Limited evidence for blood eQTLs in human sexual dimorphism

Affiliations

Limited evidence for blood eQTLs in human sexual dimorphism

Eleonora Porcu et al. Genome Med. .

Abstract

Background: The genetic underpinning of sexual dimorphism is very poorly understood. The prevalence of many diseases differs between men and women, which could be in part caused by sex-specific genetic effects. Nevertheless, only a few published genome-wide association studies (GWAS) were performed separately in each sex. The reported enrichment of expression quantitative trait loci (eQTLs) among GWAS-associated SNPs suggests a potential role of sex-specific eQTLs in the sex-specific genetic mechanism underlying complex traits.

Methods: To explore this scenario, we combined sex-specific whole blood RNA-seq eQTL data from 3447 European individuals included in BIOS Consortium and GWAS data from UK Biobank. Next, to test the presence of sex-biased causal effect of gene expression on complex traits, we performed sex-specific transcriptome-wide Mendelian randomization (TWMR) analyses on the two most sexually dimorphic traits, waist-to-hip ratio (WHR) and testosterone levels. Finally, we performed power analysis to calculate the GWAS sample size needed to observe sex-specific trait associations driven by sex-biased eQTLs.

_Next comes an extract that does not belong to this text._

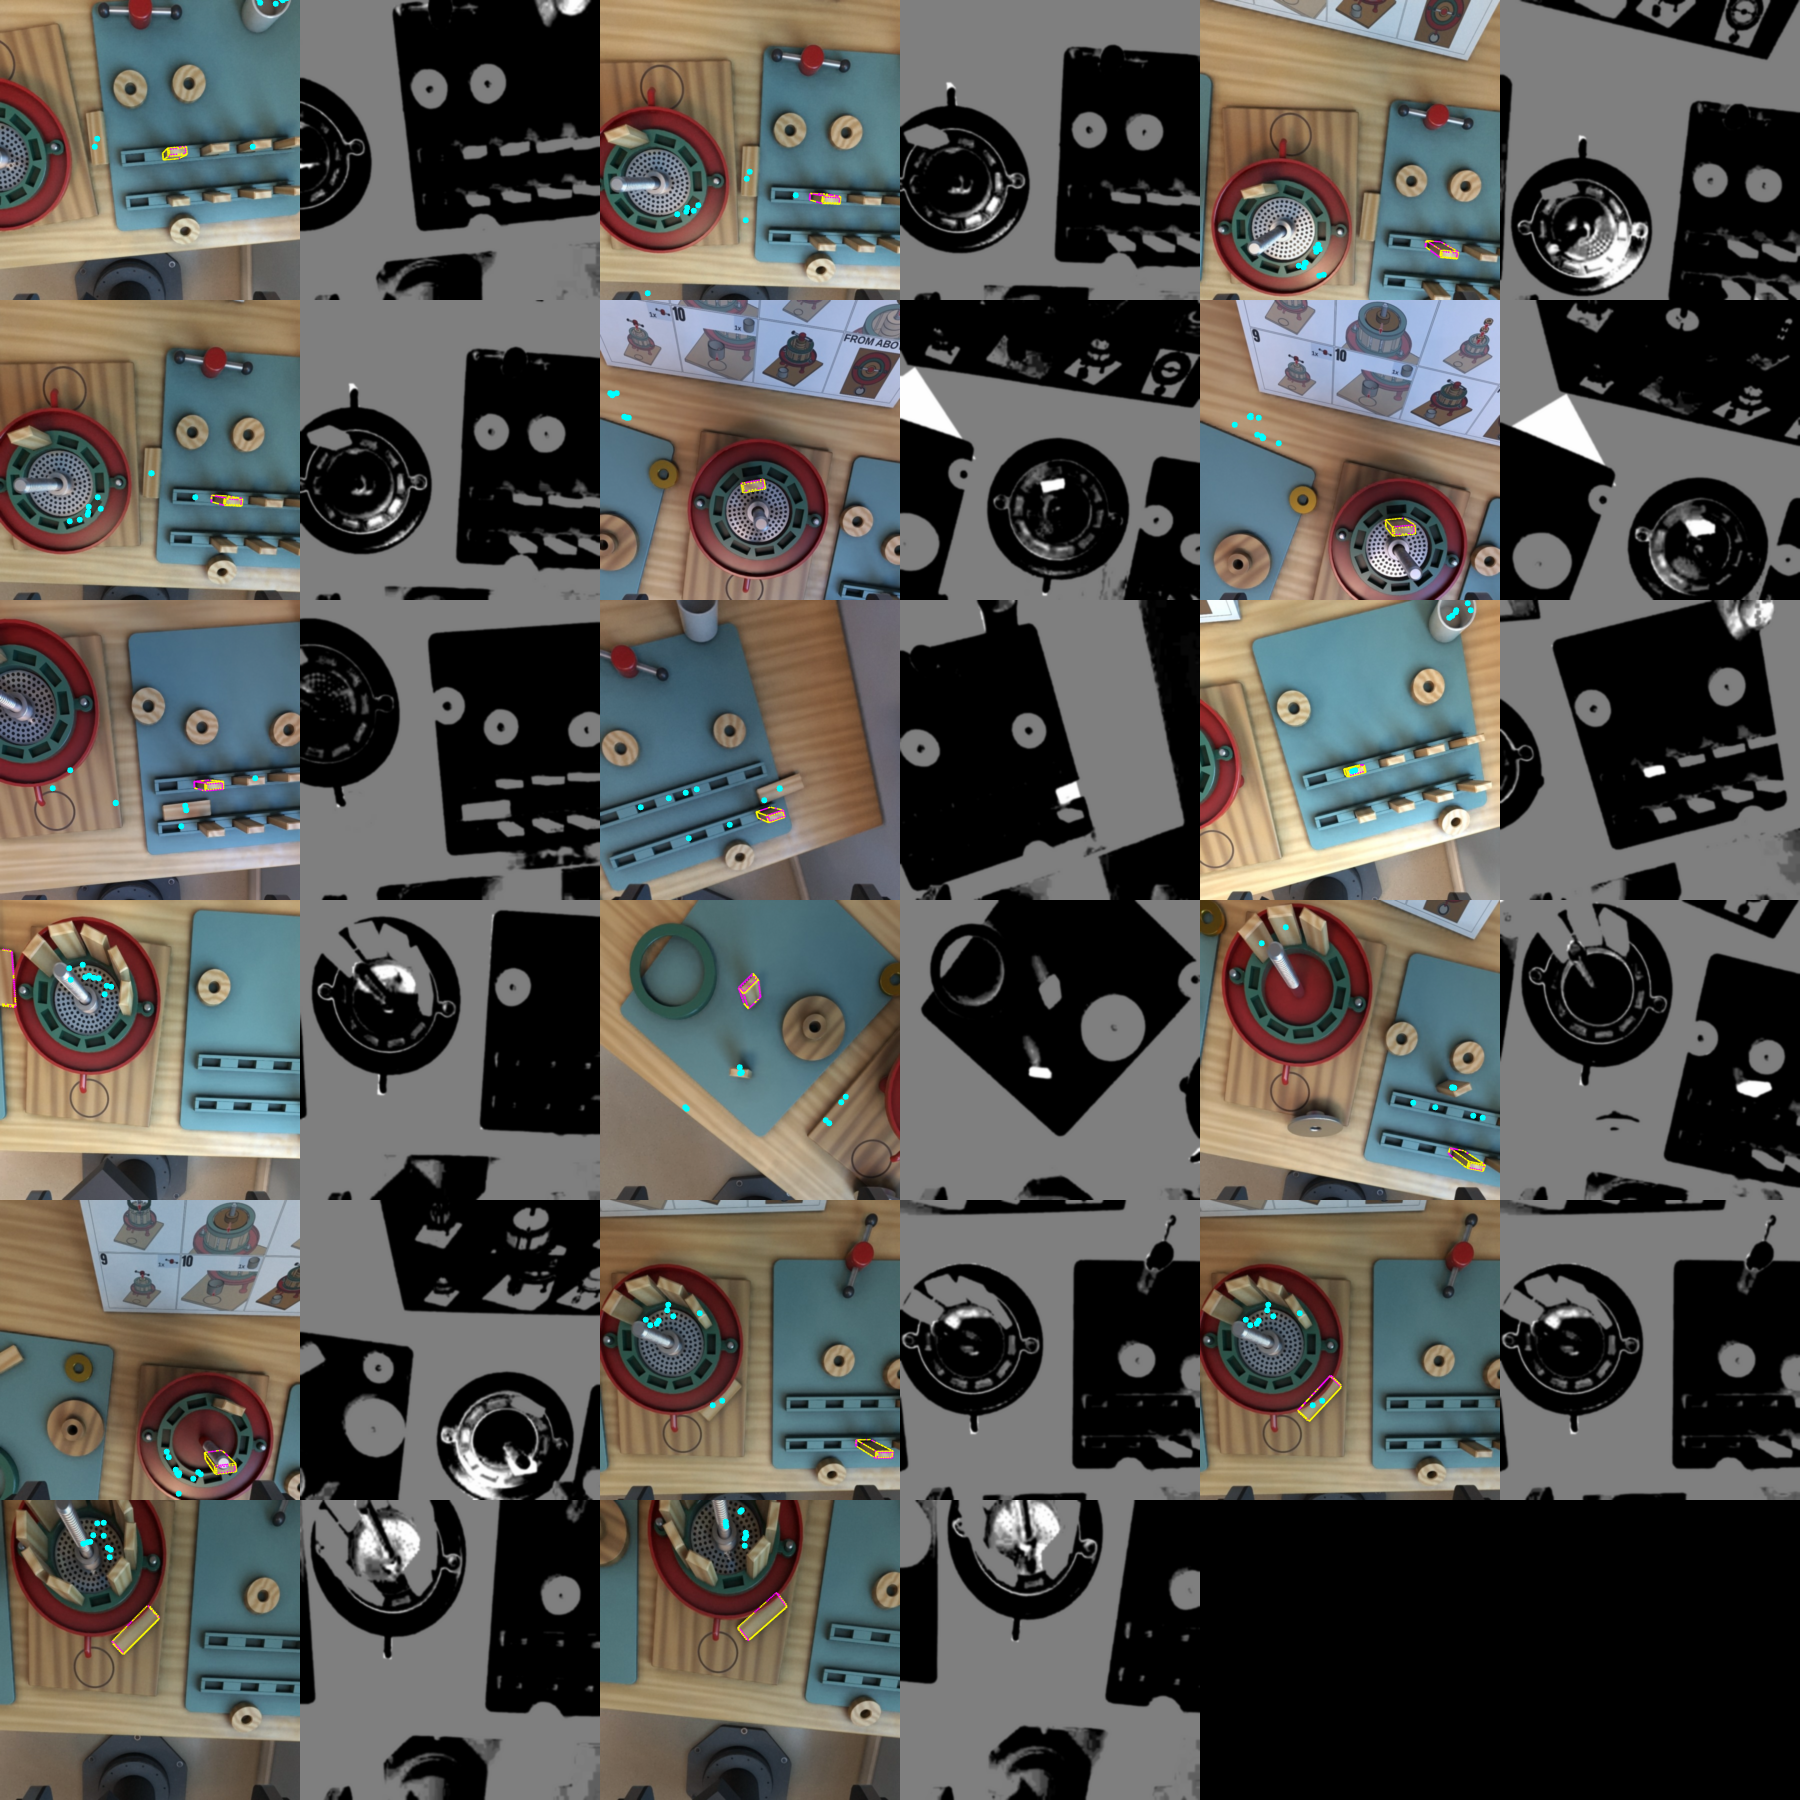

Results: Among 9 million SNP-gene pairs showing sex-combined associations, we found 18 genes with significant sex-biased cis-eQTLs (FDR 5%). Our phenome-wide association study of the 18 top sex-biased eQTLs on >700 traits unraveled that these eQTLs do not systematically translate into detectable sex-biased trait-associations. In addition, we observed that sex-specific causal effects of gene expression on complex traits are not driven by sex-specific eQTLs. Power analyses using real eQTL- and causal-effect sizes showed that millions of samples would be necessary to observe sex-biased trait associations that are fully driven by sex-biased cis-eQTLs. Compensatory effects may further hamper their detection.

Conclusions: Our results suggest that sex-specific eQTLs in whole blood do not translate to detectable sex-specific trait associations of complex diseases, and vice versa that the observed sex-specific trait associations cannot be explained by sex-specific eQTLs.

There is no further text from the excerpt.